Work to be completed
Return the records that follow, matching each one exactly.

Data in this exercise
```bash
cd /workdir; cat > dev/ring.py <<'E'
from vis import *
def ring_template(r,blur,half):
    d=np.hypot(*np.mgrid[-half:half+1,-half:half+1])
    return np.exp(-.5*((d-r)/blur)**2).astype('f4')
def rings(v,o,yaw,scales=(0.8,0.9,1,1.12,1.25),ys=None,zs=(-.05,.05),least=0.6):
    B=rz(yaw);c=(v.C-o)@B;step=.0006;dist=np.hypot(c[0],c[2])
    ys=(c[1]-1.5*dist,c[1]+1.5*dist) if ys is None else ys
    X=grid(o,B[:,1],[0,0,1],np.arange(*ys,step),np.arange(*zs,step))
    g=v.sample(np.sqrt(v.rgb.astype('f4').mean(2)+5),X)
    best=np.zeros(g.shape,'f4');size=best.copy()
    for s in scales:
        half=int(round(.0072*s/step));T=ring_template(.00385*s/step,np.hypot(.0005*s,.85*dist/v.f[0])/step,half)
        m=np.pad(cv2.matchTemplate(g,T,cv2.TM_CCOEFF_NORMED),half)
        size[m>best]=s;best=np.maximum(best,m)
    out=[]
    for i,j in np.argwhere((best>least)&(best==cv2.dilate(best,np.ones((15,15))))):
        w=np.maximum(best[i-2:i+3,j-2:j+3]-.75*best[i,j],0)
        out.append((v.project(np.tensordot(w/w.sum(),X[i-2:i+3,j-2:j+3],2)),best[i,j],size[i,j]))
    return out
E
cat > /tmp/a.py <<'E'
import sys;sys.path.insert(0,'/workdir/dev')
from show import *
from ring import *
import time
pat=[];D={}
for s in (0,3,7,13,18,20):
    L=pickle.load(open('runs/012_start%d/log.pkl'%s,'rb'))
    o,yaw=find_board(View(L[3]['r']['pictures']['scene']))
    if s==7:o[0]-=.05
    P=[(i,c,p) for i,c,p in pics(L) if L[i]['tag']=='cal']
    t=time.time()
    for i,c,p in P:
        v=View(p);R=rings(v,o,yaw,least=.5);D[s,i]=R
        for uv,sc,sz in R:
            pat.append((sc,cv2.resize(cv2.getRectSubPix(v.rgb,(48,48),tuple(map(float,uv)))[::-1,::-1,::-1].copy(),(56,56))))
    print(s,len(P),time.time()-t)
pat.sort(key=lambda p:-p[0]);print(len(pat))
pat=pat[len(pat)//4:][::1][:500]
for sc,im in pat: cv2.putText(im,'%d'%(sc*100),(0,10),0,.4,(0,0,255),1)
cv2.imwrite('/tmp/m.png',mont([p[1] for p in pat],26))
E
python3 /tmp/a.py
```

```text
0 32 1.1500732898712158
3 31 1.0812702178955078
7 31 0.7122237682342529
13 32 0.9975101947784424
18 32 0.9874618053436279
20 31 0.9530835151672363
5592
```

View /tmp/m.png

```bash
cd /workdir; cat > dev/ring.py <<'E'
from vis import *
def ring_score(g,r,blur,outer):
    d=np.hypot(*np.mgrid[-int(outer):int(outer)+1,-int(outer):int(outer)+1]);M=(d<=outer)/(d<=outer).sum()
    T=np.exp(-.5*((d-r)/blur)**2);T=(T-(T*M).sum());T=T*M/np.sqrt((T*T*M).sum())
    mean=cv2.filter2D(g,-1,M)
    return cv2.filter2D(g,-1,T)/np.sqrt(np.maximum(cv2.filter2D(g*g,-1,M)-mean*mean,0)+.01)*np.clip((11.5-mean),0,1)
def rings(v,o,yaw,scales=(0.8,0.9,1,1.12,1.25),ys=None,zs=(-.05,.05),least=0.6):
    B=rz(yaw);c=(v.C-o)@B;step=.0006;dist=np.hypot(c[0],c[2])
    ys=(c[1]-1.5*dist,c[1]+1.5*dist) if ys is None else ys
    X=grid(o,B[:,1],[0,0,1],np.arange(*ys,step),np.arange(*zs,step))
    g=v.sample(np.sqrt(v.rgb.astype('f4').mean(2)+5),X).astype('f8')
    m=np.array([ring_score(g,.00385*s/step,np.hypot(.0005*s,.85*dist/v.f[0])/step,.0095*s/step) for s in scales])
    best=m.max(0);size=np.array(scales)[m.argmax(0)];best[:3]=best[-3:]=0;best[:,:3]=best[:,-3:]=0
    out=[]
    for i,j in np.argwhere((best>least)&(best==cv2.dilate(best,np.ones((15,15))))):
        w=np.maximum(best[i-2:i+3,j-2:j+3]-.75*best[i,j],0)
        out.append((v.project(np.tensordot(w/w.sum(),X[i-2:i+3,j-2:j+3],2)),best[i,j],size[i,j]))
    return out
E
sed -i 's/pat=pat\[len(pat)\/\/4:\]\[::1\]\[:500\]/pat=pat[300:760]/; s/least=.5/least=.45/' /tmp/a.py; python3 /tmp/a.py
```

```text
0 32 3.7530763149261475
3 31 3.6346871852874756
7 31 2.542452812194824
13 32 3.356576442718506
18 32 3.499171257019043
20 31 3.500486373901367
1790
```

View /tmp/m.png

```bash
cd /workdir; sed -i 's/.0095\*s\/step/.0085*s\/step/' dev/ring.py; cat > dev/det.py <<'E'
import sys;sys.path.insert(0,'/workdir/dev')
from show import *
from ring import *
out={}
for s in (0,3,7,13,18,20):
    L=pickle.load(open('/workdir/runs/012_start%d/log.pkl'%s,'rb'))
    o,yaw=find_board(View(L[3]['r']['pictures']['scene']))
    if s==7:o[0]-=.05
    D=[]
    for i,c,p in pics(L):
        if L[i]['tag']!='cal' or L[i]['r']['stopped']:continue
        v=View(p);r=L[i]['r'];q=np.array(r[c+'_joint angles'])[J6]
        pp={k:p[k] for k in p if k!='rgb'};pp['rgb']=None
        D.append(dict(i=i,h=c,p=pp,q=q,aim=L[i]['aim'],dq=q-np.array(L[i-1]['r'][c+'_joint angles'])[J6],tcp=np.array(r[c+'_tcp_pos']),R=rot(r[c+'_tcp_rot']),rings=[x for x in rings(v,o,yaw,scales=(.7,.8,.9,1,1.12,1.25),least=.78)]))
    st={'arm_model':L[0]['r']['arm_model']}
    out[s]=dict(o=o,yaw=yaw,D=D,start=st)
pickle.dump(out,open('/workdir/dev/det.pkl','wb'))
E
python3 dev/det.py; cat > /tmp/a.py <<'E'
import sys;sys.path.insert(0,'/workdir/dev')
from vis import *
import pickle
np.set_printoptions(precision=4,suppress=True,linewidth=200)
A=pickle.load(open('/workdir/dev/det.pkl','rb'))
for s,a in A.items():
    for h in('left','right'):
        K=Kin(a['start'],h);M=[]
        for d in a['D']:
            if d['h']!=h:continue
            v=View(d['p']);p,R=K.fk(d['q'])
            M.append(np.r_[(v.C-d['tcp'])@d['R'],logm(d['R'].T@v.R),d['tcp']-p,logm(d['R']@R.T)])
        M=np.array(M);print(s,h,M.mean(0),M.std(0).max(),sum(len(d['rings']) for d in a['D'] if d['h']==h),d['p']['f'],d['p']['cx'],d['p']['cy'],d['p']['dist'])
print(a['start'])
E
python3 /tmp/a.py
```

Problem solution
```bash
cd /workdir; cat > dev/ring.py <<'E'
from vis import *
def ring_template(r,blur,half):
    d=np.hypot(*np.mgrid[-half:half+1,-half:half+1])
    return np.exp(-.5*((d-r)/blur)**2).astype('f4')
def rings(v,o,yaw,scales=(0.8,0.9,1,1.12,1.25),ys=None,zs=(-.05,.05),least=0.6):
    B=rz(yaw);c=(v.C-o)@B;step=.0006;dist=np.hypot(c[0],c[2])
    ys=(c[1]-1.5*dist,c[1]+1.5*dist) if ys is None else ys
    X=grid(o,B[:,1],[0,0,1],np.arange(*ys,step),np.arange(*zs,step))
    g=v.sample(np.sqrt(v.rgb.astype('f4').mean(2)+5),X)
    best=np.zeros(g.shape,'f4');size=best.copy()
    for s in scales:
        half=int(round(.0072*s/step));T=ring_template(.00385*s/step,np.hypot(.0005*s,.85*dist/v.f[0])/step,half)
        m=np.pad(cv2.matchTemplate(g,T,cv2.TM_CCOEFF_NORMED),half)
        size[m>best]=s;best=np.maximum(best,m)
    out=[]
    for i,j in np.argwhere((best>least)&(best==cv2.dilate(best,np.ones((15,15))))):
        w=np.maximum(best[i-2:i+3,j-2:j+3]-.75*best[i,j],0)
        out.append((v.project(np.tensordot(w/w.sum(),X[i-2:i+3,j-2:j+3],2)),best[i,j],size[i,j]))
    return out
E
cat > /tmp/a.py <<'E'
import sys;sys.path.insert(0,'/workdir/dev')
from show import *
from ring import *
import time
pat=[];D={}
for s in (0,3,7,13,18,20):
    L=pickle.load(open('runs/012_start%d/log.pkl'%s,'rb'))
    o,yaw=find_board(View(L[3]['r']['pictures']['scene']))
    if s==7:o[0]-=.05
    P=[(i,c,p) for i,c,p in pics(L) if L[i]['tag']=='cal']
    t=time.time()
    for i,c,p in P:
        v=View(p);R=rings(v,o,yaw,least=.5);D[s,i]=R
        for uv,sc,sz in R:
            pat.append((sc,cv2.resize(cv2.getRectSubPix(v.rgb,(48,48),tuple(map(float,uv)))[::-1,::-1,::-1].copy(),(56,56))))
    print(s,len(P),time.time()-t)
pat.sort(key=lambda p:-p[0]);print(len(pat))
pat=pat[len(pat)//4:][::1][:500]
for sc,im in pat: cv2.putText(im,'%d'%(sc*100),(0,10),0,.4,(0,0,255),1)
cv2.imwrite('/tmp/m.png',mont([p[1] for p in pat],26))
E
python3 /tmp/a.py
```

```text
0 32 1.1500732898712158
3 31 1.0812702178955078
7 31 0.7122237682342529
13 32 0.9975101947784424
18 32 0.9874618053436279
20 31 0.9530835151672363
5592
```

View /tmp/m.png

```bash
cd /workdir; cat > dev/ring.py <<'E'
from vis import *
def ring_score(g,r,blur,outer):
    d=np.hypot(*np.mgrid[-int(outer):int(outer)+1,-int(outer):int(outer)+1]);M=(d<=outer)/(d<=outer).sum()
    T=np.exp(-.5*((d-r)/blur)**2);T=(T-(T*M).sum());T=T*M/np.sqrt((T*T*M).sum())
    mean=cv2.filter2D(g,-1,M)
    return cv2.filter2D(g,-1,T)/np.sqrt(np.maximum(cv2.filter2D(g*g,-1,M)-mean*mean,0)+.01)*np.clip((11.5-mean),0,1)
def rings(v,o,yaw,scales=(0.8,0.9,1,1.12,1.25),ys=None,zs=(-.05,.05),least=0.6):
    B=rz(yaw);c=(v.C-o)@B;step=.0006;dist=np.hypot(c[0],c[2])
    ys=(c[1]-1.5*dist,c[1]+1.5*dist) if ys is None else ys
    X=grid(o,B[:,1],[0,0,1],np.arange(*ys,step),np.arange(*zs,step))
    g=v.sample(np.sqrt(v.rgb.astype('f4').mean(2)+5),X).astype('f8')
    m=np.array([ring_score(g,.00385*s/step,np.hypot(.0005*s,.85*dist/v.f[0])/step,.0095*s/step) for s in scales])
    best=m.max(0);size=np.array(scales)[m.argmax(0)];best[:3]=best[-3:]=0;best[:,:3]=best[:,-3:]=0
    out=[]
    for i,j in np.argwhere((best>least)&(best==cv2.dilate(best,np.ones((15,15))))):
        w=np.maximum(best[i-2:i+3,j-2:j+3]-.75*best[i,j],0)
        out.append((v.project(np.tensordot(w/w.sum(),X[i-2:i+3,j-2:j+3],2)),best[i,j],size[i,j]))
    return out
E
sed -i 's/pat=pat\[len(pat)\/\/4:\]\[::1\]\[:500\]/pat=pat[300:760]/; s/least=.5/least=.45/' /tmp/a.py; python3 /tmp/a.py
```

```text
0 32 3.7530763149261475
3 31 3.6346871852874756
7 31 2.542452812194824
13 32 3.356576442718506
18 32 3.499171257019043
20 31 3.500486373901367
1790
```

View /tmp/m.png

```bash
cd /workdir; sed -i 's/.0095\*s\/step/.0085*s\/step/' dev/ring.py; cat > dev/det.py <<'E'
import sys;sys.path.insert(0,'/workdir/dev')
from show import *
from ring import *
out={}
for s in (0,3,7,13,18,20):
    L=pickle.load(open('/workdir/runs/012_start%d/log.pkl'%s,'rb'))
    o,yaw=find_board(View(L[3]['r']['pictures']['scene']))
    if s==7:o[0]-=.05
    D=[]
    for i,c,p in pics(L):
        if L[i]['tag']!='cal' or L[i]['r']['stopped']:continue
        v=View(p);r=L[i]['r'];q=np.array(r[c+'_joint angles'])[J6]
        pp={k:p[k] for k in p if k!='rgb'};pp['rgb']=None
        D.append(dict(i=i,h=c,p=pp,q=q,aim=L[i]['aim'],dq=q-np.array(L[i-1]['r'][c+'_joint angles'])[J6],tcp=np.array(r[c+'_tcp_pos']),R=rot(r[c+'_tcp_rot']),rings=[x for x in rings(v,o,yaw,scales=(.7,.8,.9,1,1.12,1.25),least=.78)]))
    st={'arm_model':L[0]['r']['arm_model']}
    out[s]=dict(o=o,yaw=yaw,D=D,start=st)
pickle.dump(out,open('/workdir/dev/det.pkl','wb'))
E
python3 dev/det.py; cat > /tmp/a.py <<'E'
import sys;sys.path.insert(0,'/workdir/dev')
from vis import *
import pickle
np.set_printoptions(precision=4,suppress=True,linewidth=200)
A=pickle.load(open('/workdir/dev/det.pkl','rb'))
for s,a in A.items():
    for h in('left','right'):
        K=Kin(a['start'],h);M=[]
        for d in a['D']:
            if d['h']!=h:continue
            v=View(d['p']);p,R=K.fk(d['q'])
            M.append(np.r_[(v.C-d['tcp'])@d['R'],logm(d['R'].T@v.R),d['tcp']-p,logm(d['R']@R.T)])
        M=np.array(M);print(s,h,M.mean(0),M.std(0).max(),sum(len(d['rings']) for d in a['D'] if d['h']==h),d['p']['f'],d['p']['cx'],d['p']['cy'],d['p']['dist'])
print(a['start'])
E
python3 /tmp/a.py
```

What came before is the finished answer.